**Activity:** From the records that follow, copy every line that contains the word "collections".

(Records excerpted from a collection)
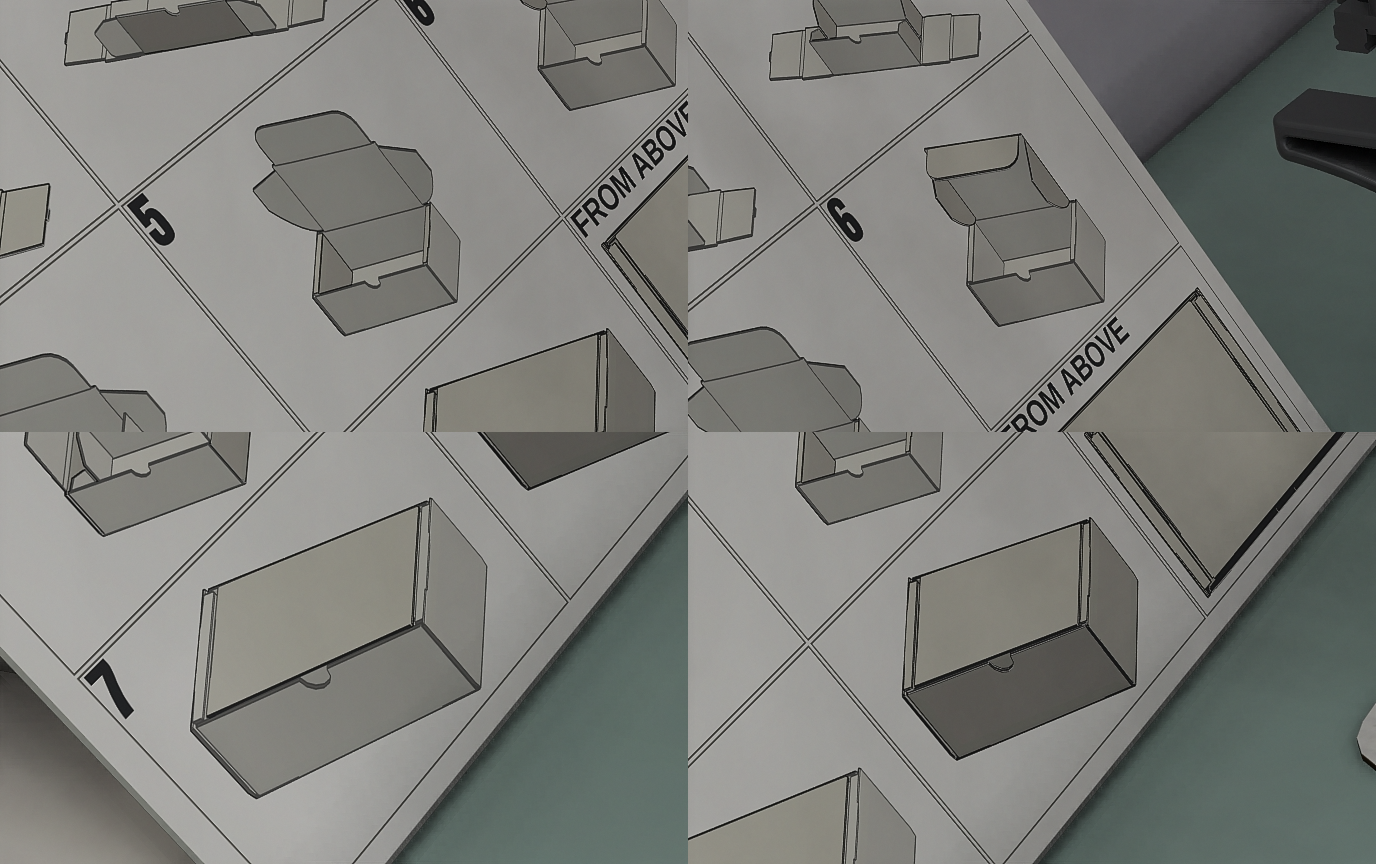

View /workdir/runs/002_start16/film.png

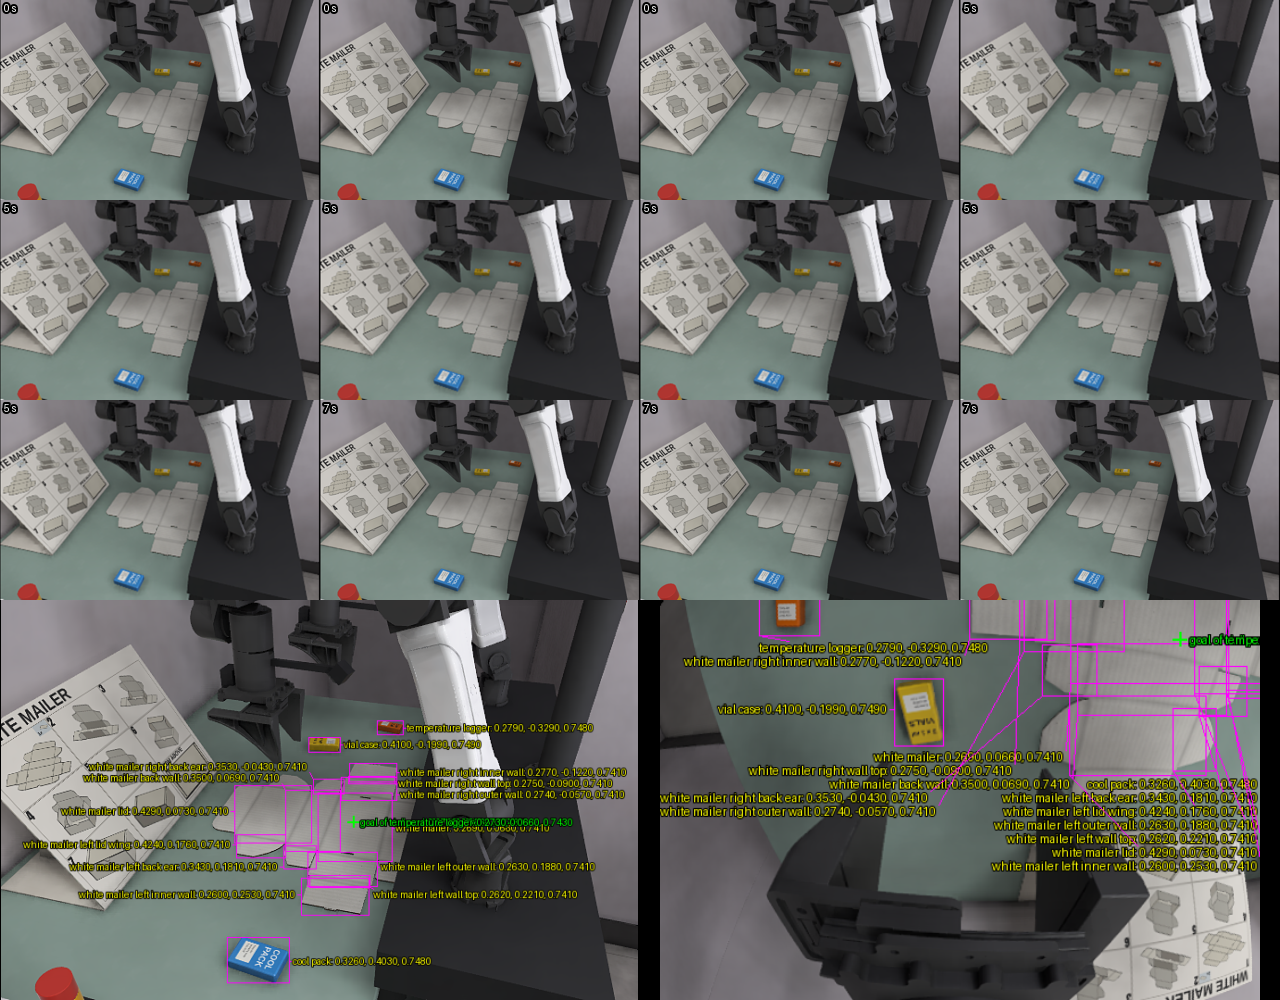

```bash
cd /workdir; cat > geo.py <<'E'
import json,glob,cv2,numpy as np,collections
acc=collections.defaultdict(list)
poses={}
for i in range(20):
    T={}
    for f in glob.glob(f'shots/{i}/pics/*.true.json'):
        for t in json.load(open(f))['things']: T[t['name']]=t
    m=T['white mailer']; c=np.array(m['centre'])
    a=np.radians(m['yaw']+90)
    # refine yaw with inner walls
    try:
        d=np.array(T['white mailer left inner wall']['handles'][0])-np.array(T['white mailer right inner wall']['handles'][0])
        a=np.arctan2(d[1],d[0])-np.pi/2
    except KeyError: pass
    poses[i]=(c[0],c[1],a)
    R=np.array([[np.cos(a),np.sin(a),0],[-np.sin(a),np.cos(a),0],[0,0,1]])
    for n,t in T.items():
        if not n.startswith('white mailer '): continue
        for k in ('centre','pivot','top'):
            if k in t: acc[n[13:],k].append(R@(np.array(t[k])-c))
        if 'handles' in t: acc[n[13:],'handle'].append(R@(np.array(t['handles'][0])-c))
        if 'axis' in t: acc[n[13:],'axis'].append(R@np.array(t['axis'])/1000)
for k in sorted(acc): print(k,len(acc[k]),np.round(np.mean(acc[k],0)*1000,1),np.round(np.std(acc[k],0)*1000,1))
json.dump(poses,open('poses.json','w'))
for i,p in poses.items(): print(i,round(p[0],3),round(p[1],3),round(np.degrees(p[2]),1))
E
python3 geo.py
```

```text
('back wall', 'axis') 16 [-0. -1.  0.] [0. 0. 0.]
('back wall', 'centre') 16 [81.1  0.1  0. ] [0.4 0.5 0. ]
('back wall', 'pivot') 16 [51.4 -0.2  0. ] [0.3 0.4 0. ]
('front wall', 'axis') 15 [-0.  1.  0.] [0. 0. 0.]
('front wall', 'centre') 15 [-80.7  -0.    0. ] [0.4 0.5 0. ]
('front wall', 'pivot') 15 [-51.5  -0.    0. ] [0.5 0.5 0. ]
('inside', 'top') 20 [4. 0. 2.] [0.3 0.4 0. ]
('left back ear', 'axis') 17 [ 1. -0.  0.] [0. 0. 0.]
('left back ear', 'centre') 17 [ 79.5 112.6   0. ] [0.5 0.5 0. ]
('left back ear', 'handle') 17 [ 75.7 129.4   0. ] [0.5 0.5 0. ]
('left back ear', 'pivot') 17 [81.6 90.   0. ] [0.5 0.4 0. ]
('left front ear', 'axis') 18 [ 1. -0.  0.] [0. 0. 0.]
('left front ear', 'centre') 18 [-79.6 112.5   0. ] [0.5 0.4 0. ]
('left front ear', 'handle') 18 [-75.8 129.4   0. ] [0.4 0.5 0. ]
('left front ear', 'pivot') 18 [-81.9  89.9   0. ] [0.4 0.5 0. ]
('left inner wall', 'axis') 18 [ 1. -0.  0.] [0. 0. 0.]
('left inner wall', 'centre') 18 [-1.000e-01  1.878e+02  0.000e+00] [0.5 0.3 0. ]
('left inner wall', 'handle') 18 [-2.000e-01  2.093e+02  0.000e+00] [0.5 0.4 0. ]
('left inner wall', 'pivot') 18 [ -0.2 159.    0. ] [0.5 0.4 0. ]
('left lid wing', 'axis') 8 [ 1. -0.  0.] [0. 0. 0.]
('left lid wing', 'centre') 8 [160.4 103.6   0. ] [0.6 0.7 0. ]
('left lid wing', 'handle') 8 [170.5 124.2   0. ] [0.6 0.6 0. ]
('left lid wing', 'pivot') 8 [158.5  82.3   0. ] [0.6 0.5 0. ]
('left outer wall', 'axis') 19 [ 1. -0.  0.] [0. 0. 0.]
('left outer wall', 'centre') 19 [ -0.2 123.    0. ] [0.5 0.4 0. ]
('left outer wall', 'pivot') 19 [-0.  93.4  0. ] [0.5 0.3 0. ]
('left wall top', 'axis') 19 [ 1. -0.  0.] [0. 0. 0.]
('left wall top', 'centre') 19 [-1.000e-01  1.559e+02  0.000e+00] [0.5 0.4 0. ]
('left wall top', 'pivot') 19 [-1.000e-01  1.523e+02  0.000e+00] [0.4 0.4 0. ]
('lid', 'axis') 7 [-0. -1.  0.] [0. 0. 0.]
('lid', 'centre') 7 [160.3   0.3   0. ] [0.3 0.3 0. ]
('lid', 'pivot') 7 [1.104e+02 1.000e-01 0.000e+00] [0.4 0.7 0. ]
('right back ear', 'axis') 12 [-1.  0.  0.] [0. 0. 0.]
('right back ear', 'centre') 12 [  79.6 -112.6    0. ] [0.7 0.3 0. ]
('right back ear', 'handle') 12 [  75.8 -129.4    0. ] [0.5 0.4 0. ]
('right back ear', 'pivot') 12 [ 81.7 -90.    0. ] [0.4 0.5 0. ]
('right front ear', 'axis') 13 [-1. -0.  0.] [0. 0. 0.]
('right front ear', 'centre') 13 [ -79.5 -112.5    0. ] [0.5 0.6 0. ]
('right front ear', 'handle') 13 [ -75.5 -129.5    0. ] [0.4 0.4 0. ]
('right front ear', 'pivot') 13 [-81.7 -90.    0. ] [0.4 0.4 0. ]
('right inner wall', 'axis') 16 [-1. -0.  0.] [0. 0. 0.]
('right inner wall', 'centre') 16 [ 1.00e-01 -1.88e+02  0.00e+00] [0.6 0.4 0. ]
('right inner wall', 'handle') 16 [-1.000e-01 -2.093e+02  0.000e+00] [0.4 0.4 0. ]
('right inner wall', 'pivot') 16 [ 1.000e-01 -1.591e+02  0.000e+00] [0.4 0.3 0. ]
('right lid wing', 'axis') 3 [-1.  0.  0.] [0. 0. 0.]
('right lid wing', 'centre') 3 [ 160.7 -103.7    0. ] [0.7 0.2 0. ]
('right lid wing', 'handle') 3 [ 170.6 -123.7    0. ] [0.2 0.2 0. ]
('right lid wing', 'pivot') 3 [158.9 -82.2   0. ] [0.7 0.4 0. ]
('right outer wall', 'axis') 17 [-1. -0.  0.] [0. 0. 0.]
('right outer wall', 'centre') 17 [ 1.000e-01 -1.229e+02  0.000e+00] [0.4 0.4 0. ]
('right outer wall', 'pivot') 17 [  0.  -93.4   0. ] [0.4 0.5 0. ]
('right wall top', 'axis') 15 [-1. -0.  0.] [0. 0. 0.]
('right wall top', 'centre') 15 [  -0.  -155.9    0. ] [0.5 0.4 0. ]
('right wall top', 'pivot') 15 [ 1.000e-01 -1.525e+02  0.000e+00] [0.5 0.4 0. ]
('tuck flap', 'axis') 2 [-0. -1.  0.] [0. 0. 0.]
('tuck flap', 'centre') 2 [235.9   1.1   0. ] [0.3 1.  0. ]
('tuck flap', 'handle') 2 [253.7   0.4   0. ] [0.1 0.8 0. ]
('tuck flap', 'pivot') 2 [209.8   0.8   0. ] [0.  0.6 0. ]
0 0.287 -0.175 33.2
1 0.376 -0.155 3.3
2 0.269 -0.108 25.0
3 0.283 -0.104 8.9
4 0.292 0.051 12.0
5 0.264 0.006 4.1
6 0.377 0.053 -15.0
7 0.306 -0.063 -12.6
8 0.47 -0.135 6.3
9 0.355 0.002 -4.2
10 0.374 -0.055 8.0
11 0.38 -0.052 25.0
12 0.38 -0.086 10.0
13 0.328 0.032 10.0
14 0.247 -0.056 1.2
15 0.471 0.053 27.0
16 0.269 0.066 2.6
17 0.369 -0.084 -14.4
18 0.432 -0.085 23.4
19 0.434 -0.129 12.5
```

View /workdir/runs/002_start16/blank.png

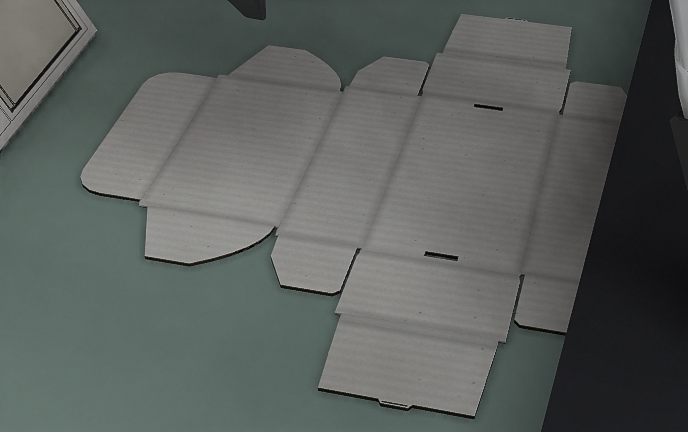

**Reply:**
import json,glob,cv2,numpy as np,collections
acc=collections.defaultdict(list)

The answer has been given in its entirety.